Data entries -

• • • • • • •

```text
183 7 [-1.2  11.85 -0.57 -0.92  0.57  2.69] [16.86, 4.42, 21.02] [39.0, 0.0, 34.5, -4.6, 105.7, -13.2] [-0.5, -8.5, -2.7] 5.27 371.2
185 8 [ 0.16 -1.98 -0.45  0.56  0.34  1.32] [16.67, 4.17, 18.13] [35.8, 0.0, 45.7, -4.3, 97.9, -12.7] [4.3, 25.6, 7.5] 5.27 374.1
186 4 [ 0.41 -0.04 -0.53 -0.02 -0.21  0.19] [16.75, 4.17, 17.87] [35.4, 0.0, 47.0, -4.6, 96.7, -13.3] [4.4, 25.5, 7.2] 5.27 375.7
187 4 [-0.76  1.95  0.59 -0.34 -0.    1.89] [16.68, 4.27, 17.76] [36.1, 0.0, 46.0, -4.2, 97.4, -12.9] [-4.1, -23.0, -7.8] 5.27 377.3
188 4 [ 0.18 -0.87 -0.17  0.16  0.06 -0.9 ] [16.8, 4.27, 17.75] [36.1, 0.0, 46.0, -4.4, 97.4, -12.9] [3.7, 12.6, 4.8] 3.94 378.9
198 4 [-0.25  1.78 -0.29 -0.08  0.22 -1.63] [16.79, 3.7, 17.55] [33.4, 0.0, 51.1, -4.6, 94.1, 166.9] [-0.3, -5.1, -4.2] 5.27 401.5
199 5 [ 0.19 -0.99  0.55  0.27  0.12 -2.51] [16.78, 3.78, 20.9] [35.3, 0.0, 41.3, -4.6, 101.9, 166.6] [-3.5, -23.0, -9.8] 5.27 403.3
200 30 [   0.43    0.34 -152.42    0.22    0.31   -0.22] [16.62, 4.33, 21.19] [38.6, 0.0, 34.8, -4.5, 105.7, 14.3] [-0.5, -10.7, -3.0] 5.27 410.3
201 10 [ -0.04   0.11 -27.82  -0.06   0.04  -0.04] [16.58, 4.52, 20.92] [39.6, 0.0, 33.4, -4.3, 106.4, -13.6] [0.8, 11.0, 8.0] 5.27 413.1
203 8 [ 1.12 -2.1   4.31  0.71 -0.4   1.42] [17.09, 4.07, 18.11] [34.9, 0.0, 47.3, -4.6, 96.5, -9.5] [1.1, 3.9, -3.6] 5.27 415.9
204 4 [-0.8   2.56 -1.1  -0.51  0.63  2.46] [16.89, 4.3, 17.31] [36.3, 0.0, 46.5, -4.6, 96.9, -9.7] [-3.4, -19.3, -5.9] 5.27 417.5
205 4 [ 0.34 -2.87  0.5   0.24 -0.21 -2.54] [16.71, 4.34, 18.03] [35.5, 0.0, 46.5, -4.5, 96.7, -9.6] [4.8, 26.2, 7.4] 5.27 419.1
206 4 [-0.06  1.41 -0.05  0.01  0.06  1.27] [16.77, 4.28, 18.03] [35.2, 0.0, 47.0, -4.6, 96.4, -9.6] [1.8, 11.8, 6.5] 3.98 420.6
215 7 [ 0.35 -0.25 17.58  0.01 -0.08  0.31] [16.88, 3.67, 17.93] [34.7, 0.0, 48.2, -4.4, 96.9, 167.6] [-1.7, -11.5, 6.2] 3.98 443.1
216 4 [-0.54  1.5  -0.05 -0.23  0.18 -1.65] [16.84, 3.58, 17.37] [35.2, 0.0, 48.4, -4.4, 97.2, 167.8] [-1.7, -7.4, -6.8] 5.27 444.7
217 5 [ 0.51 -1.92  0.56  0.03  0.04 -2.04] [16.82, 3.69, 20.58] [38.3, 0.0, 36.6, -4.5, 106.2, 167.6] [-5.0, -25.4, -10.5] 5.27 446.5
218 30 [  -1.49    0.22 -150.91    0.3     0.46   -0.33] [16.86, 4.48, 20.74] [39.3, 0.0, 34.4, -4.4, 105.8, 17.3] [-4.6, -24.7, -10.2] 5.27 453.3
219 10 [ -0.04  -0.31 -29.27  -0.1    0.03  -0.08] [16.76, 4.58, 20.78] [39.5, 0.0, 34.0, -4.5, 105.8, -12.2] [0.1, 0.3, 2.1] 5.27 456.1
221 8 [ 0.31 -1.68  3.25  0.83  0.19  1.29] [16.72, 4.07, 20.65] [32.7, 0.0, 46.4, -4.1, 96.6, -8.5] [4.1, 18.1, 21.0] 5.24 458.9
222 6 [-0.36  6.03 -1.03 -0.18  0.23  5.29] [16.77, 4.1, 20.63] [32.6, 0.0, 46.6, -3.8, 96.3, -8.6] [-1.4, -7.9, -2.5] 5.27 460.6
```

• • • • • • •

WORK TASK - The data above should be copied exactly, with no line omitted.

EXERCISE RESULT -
```text
183 7 [-1.2  11.85 -0.57 -0.92  0.57  2.69] [16.86, 4.42, 21.02] [39.0, 0.0, 34.5, -4.6, 105.7, -13.2] [-0.5, -8.5, -2.7] 5.27 371.2
185 8 [ 0.16 -1.98 -0.45  0.56  0.34  1.32] [16.67, 4.17, 18.13] [35.8, 0.0, 45.7, -4.3, 97.9, -12.7] [4.3, 25.6, 7.5] 5.27 374.1
186 4 [ 0.41 -0.04 -0.53 -0.02 -0.21  0.19] [16.75, 4.17, 17.87] [35.4, 0.0, 47.0, -4.6, 96.7, -13.3] [4.4, 25.5, 7.2] 5.27 375.7
187 4 [-0.76  1.95  0.59 -0.34 -0.    1.89] [16.68, 4.27, 17.76] [36.1, 0.0, 46.0, -4.2, 97.4, -12.9] [-4.1, -23.0, -7.8] 5.27 377.3
188 4 [ 0.18 -0.87 -0.17  0.16  0.06 -0.9 ] [16.8, 4.27, 17.75] [36.1, 0.0, 46.0, -4.4, 97.4, -12.9] [3.7, 12.6, 4.8] 3.94 378.9
198 4 [-0.25  1.78 -0.29 -0.08  0.22 -1.63] [16.79, 3.7, 17.55] [33.4, 0.0, 51.1, -4.6, 94.1, 166.9] [-0.3, -5.1, -4.2] 5.27 401.5
199 5 [ 0.19 -0.99  0.55  0.27  0.12 -2.51] [16.78, 3.78, 20.9] [35.3, 0.0, 41.3, -4.6, 101.9, 166.6] [-3.5, -23.0, -9.8] 5.27 403.3
200 30 [   0.43    0.34 -152.42    0.22    0.31   -0.22] [16.62, 4.33, 21.19] [38.6, 0.0, 34.8, -4.5, 105.7, 14.3] [-0.5, -10.7, -3.0] 5.27 410.3
201 10 [ -0.04   0.11 -27.82  -0.06   0.04  -0.04] [16.58, 4.52, 20.92] [39.6, 0.0, 33.4, -4.3, 106.4, -13.6] [0.8, 11.0, 8.0] 5.27 413.1
203 8 [ 1.12 -2.1   4.31  0.71 -0.4   1.42] [17.09, 4.07, 18.11] [34.9, 0.0, 47.3, -4.6, 96.5, -9.5] [1.1, 3.9, -3.6] 5.27 415.9
204 4 [-0.8   2.56 -1.1  -0.51  0.63  2.46] [16.89, 4.3, 17.31] [36.3, 0.0, 46.5, -4.6, 96.9, -9.7] [-3.4, -19.3, -5.9] 5.27 417.5
205 4 [ 0.34 -2.87  0.5   0.24 -0.21 -2.54] [16.71, 4.34, 18.03] [35.5, 0.0, 46.5, -4.5, 96.7, -9.6] [4.8, 26.2, 7.4] 5.27 419.1
206 4 [-0.06  1.41 -0.05  0.01  0.06  1.27] [16.77, 4.28, 18.03] [35.2, 0.0, 47.0, -4.6, 96.4, -9.6] [1.8, 11.8, 6.5] 3.98 420.6
215 7 [ 0.35 -0.25 17.58  0.01 -0.08  0.31] [16.88, 3.67, 17.93] [34.7, 0.0, 48.2, -4.4, 96.9, 167.6] [-1.7, -11.5, 6.2] 3.98 443.1
216 4 [-0.54  1.5  -0.05 -0.23  0.18 -1.65] [16.84, 3.58, 17.37] [35.2, 0.0, 48.4, -4.4, 97.2, 167.8] [-1.7, -7.4, -6.8] 5.27 444.7
217 5 [ 0.51 -1.92  0.56  0.03  0.04 -2.04] [16.82, 3.69, 20.58] [38.3, 0.0, 36.6, -4.5, 106.2, 167.6] [-5.0, -25.4, -10.5] 5.27 446.5
218 30 [  -1.49    0.22 -150.91    0.3     0.46   -0.33] [16.86, 4.48, 20.74] [39.3, 0.0, 34.4, -4.4, 105.8, 17.3] [-4.6, -24.7, -10.2] 5.27 453.3
219 10 [ -0.04  -0.31 -29.27  -0.1    0.03  -0.08] [16.76, 4.58, 20.78] [39.5, 0.0, 34.0, -4.5, 105.8, -12.2] [0.1, 0.3, 2.1] 5.27 456.1
221 8 [ 0.31 -1.68  3.25  0.83  0.19  1.29] [16.72, 4.07, 20.65] [32.7, 0.0, 46.4, -4.1, 96.6, -8.5] [4.1, 18.1, 21.0] 5.24 458.9
222 6 [-0.36  6.03 -1.03 -0.18  0.23  5.29] [16.77, 4.1, 20.63] [32.6, 0.0, 46.6, -3.8, 96.3, -8.6] [-1.4, -7.9, -2.5] 5.27 460.6
```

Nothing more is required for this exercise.